Отец и жалел их, и, входя в азарт, подстегивал, другою рукой переводя повод над головой, блестя потным напряженным лицом, покрикивая, матюкаясь иногда для верности; и они трусили - круг, другой, третий, круг за кругом, и так, покорные и вымученные, до бесконечности… И с каждым кругом, казалось, опадала моя радость, уменьшалась и слабела, а место ее занимала неопределенная какая-то досада, тоска и жалость ко всему, и еще любовь к ним и к отцу, озленному сейчас нелепым своим существованием, необходимостью ради него мучить себя и других…
- Плесни-ка! - хрипло командовал иногда отец, не опуская кнута, утираясь рукавом, и я по-отцовски, веером, плескал одно, другое ведро на круг, под ноги и еще на лошадей, чтобы хоть как-то освежить их, отпугнуть мухоту; они тогда вскидывали головы, рывком убыстряли свой тряский бег по кругу, екая селезенками, и косились на меня - то ли пугаясь этой воды, то ли прося еще, я все никак не мог понять это…
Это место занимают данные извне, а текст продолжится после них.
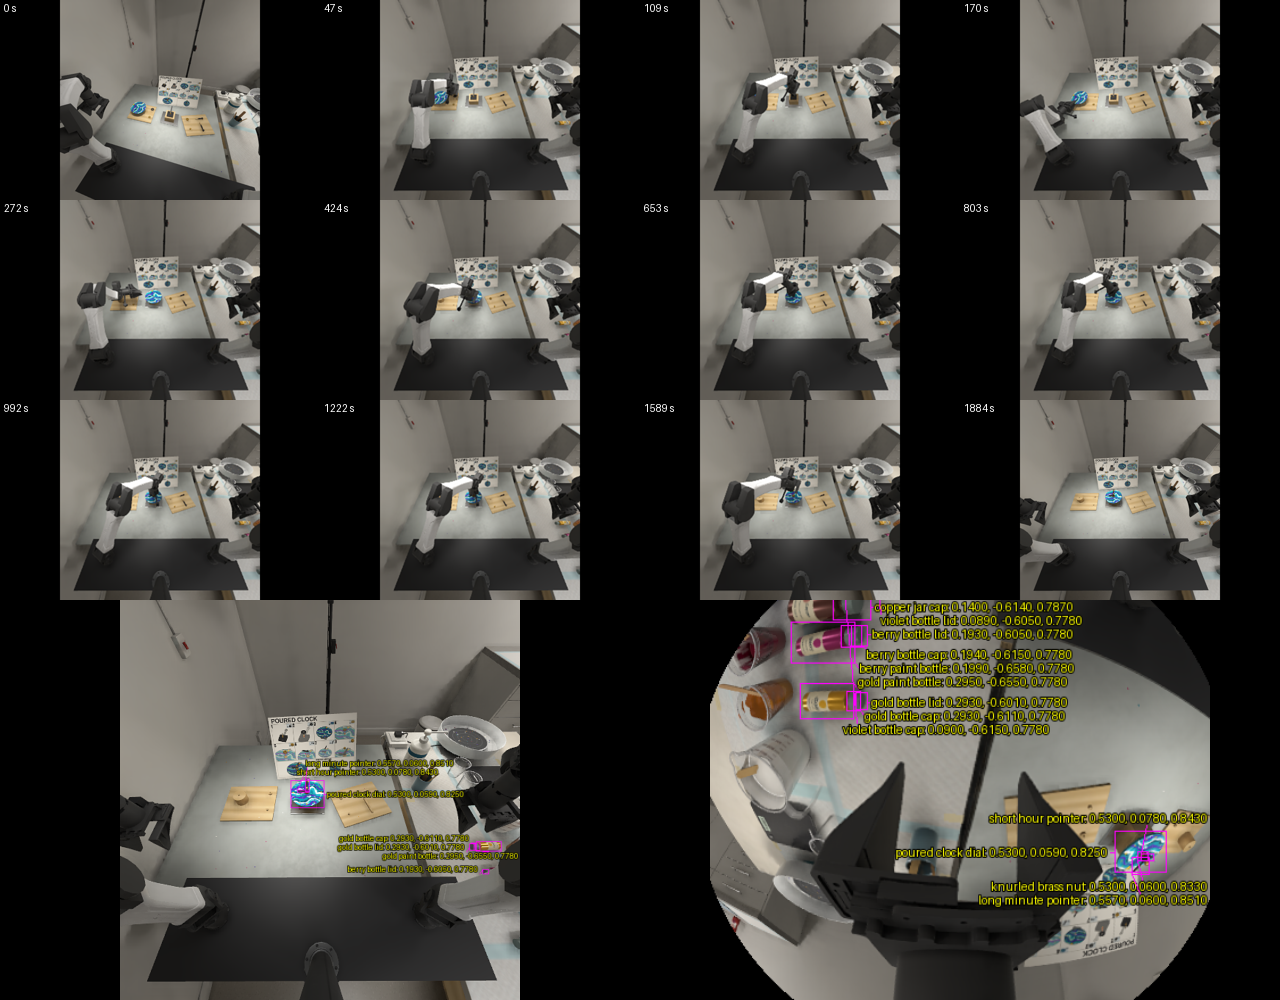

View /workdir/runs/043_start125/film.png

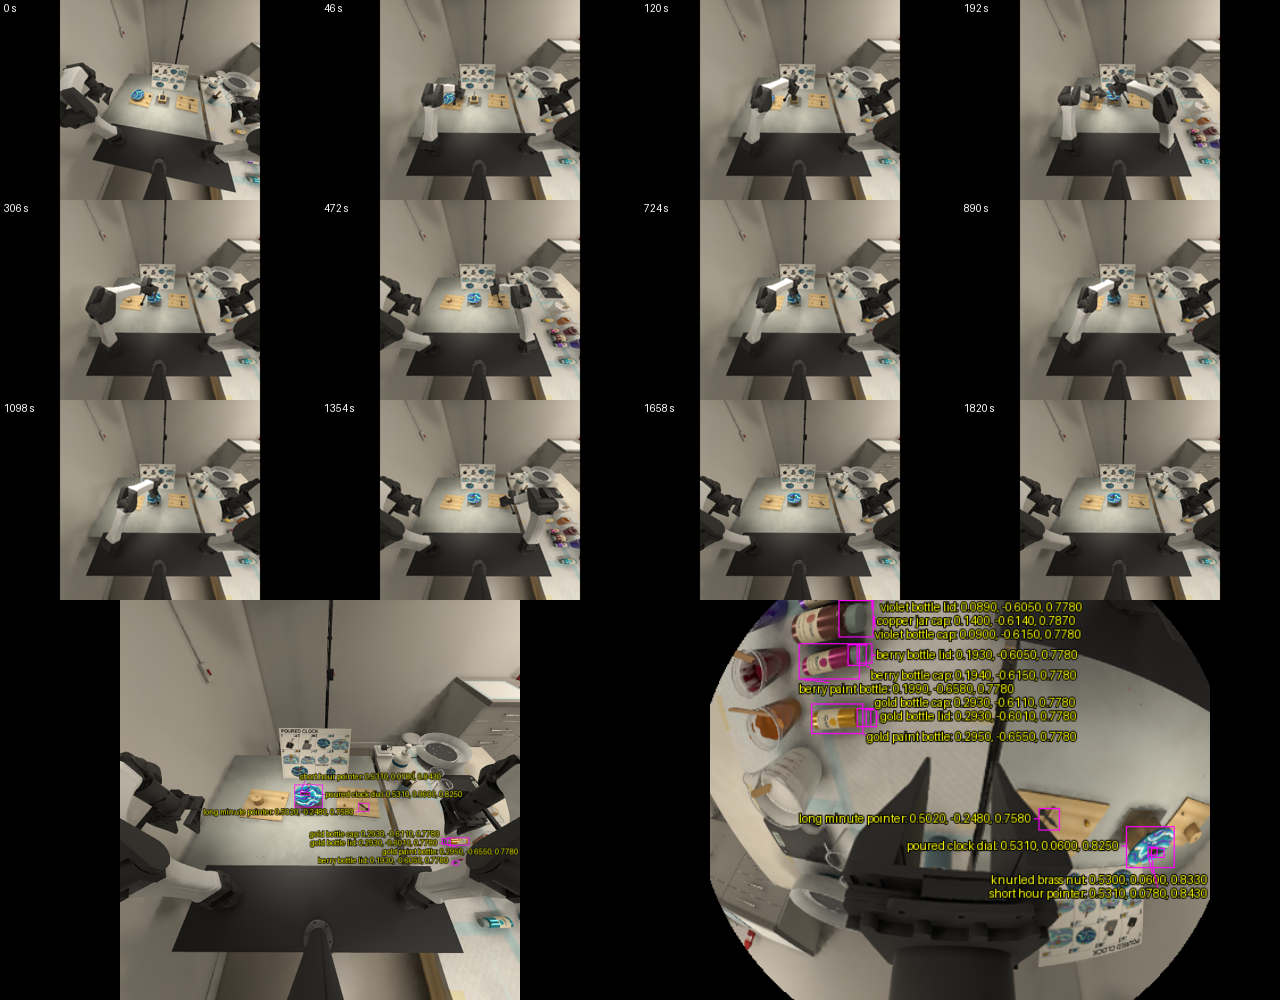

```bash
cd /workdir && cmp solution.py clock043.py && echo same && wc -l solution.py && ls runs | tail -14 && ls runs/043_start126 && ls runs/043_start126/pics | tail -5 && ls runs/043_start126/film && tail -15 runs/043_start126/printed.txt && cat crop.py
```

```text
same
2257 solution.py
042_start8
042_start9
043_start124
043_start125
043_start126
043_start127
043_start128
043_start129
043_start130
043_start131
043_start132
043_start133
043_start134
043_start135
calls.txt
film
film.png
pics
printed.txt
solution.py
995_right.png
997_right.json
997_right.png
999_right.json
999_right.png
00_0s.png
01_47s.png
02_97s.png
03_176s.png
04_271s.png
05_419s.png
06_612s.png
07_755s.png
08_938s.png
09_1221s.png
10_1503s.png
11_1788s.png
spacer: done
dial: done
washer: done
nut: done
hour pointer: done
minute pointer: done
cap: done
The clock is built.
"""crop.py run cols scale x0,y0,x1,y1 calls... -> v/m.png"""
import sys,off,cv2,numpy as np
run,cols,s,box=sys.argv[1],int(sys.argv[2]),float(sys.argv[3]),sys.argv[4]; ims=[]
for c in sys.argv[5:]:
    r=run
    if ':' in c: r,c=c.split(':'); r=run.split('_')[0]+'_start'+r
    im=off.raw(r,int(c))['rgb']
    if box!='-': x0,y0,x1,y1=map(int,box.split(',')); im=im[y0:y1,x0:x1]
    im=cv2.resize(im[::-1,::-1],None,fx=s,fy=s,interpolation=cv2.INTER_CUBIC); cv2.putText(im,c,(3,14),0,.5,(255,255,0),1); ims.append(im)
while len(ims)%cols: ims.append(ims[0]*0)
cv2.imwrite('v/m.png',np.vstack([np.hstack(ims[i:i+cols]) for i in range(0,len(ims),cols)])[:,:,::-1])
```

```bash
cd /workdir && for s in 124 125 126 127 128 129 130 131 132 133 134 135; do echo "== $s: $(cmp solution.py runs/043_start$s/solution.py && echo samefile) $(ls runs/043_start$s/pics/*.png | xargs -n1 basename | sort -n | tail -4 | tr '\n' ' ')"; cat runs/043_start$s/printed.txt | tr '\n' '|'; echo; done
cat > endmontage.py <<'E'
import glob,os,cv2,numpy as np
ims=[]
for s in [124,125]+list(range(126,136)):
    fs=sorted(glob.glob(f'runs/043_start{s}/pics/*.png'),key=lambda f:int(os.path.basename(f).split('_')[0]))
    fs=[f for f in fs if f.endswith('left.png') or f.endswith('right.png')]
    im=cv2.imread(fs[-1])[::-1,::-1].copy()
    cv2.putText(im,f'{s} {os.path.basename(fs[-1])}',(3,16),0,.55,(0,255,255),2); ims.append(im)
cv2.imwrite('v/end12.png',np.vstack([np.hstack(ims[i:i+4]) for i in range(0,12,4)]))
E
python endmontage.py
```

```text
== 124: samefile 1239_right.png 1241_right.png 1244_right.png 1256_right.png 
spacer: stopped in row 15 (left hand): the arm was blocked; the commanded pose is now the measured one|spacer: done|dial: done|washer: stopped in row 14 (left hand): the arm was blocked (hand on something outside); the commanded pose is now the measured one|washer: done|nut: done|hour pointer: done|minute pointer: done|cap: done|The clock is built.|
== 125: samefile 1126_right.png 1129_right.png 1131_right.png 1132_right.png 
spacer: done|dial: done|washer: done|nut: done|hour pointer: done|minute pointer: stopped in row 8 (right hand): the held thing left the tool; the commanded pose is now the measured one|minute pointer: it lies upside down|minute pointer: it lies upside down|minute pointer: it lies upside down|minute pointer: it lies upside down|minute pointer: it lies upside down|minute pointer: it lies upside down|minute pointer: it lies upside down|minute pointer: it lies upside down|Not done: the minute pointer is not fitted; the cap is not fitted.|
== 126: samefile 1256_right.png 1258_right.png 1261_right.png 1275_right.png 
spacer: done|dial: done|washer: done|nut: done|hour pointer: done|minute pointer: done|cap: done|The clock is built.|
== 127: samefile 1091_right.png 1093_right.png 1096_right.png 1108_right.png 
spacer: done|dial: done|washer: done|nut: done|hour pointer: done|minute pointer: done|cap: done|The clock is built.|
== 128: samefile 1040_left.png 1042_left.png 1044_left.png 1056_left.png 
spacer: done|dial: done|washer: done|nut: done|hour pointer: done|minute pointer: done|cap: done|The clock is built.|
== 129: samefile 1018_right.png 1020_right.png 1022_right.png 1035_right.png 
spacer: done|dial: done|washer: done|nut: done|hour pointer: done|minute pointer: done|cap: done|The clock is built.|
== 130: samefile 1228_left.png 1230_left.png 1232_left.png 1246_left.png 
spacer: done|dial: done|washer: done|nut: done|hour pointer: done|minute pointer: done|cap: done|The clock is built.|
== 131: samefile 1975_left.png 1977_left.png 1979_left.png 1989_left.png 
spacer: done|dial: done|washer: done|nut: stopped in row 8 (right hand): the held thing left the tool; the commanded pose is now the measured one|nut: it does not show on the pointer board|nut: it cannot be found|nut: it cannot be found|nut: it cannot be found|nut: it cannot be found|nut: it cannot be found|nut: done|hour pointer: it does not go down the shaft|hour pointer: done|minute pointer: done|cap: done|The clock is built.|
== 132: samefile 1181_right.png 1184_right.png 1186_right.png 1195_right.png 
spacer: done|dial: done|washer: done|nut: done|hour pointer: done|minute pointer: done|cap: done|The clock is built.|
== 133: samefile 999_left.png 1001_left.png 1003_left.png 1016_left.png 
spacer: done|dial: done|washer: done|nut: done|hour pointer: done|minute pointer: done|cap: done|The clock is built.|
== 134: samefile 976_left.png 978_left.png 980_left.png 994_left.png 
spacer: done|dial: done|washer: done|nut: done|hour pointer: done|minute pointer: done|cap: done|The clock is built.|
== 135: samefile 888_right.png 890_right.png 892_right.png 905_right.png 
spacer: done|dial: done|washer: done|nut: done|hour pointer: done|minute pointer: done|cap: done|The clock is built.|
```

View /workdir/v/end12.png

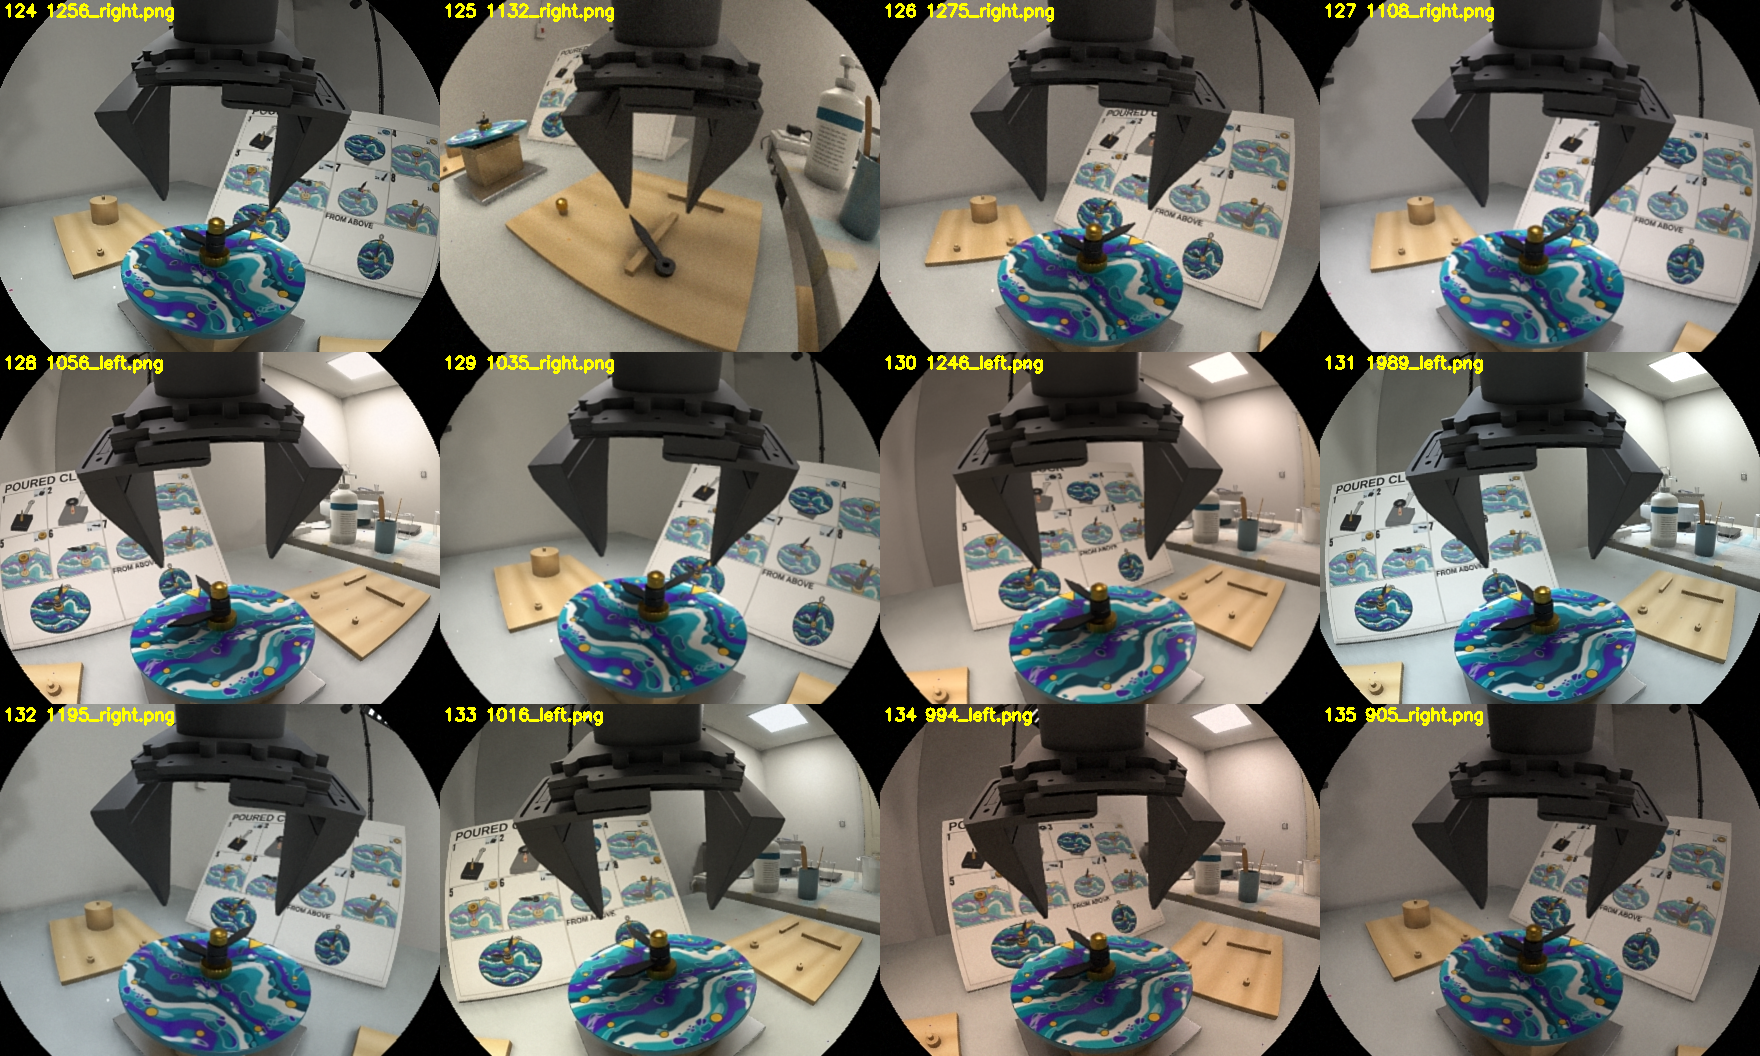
Потом была передышка, лошади, понурив головы, стояли в стороне, тяжело поводили боками, изредка устало охлестываясь хвостами. Мы со всех сторон подобрали расползшийся круг, навоз стал уже темным, хорошо перемятым и смешанным - хоть в станок клади. Народ разбрелся, разбился в кучки, каждая у своего круга; кое-кто еще уливал круги, коротко вспыхивали на солнце водяные струи, трудились кони везде; другие уже хлопотливо делали, носили кизяк. Угомонилась ребятня, одни помогали взрослым, а кому еще не приспела пора - убежали купаться на большую речку. И меня всего изморила жара, я тоже рад бы туда, хоть разок окунуться в потаенную речкину глубину и прохладу, но - нельзя, дело прежде всего. Отец минутку посидел, покурил, поглядывая, как идут дела у соседей, и решительно поднялся, замял окурок:
- Ну, еще чуток, а там зашабашим… там тогда накладывай да носи, немного делов. Всего начать да кончить.
Но шутка у него вышла вовсе не веселая; впереди и было самое трудное… И опять круг за кругом: взлетает кнутишко, глаза отца сердиты, недовольны лошадьми и, все мне кажется, собой самим, этим нынешним существованием своим, привычным, но так до конца и не принятым, - будто он, человек, чувствует, знает свое другое и высокое предназначенье, но вот живет так и по-другому сделать никак, ничего не может, хоть разбейся… Как сейчас слышу я глухой его матерок, чавканье копыт в навозе и фырканье заморившихся лошадей - и, не нарушаемый этим, тихий звенящий зной моего детства…
Около нас уже давно стоял, ожидая лошадей, нетерпеливо посасывал папироску сосед наш Мишка, по уличному прозванию Самолет, черноватый безалаберный мужичок, охотник выпить и похвастать, чем придется, - поперечной ли пилой, купленной будто бы им у цыган, которую хоть век не точи, все равно пилить будет, хозяйством ли своим со скотиною или сыном, таким же пьянчужкой, который "мимо рта не пронесет, шалишь! - а парень хоть куда…"
- Как, Ивановна, хорош навоз-то?
- Да как бы не соврать, что хорош… От коровника.
- Х-хе, коровник… Что коровник! Я вон впослед пришел, а навоз самый что ни есть первый сорт… Якушкин завидовал! Ну, мол, ты отхватил; им, говорит, хоть сейчас топи, подсуши только! А ить от телятника брал - который раскорили весь, навоз-то.
- Да-к люди видят… соломист уж больно.
- Ничего не соломист. Легкий будет кизяк, пороховой. Я ить не промахнусь. Ну-ка вспомни, когда мы просянику ходили в колхозной кукурузе дергать… ну, в недород-то… Ну да-к вот: не досталося мне тогда навозу, кончился. Дай, думаю, хуть в остожья старые загляну…
И пошел "собирать со всего свету", как у нас говорят, напрочь позабыв о лошадях. Очнулся лишь, когда отец сунул ему поводья в руки:
- Ага, кончил? Ну, пошел я, побежал…
Мать рассказала, что плел ей тут Мишка Самолет.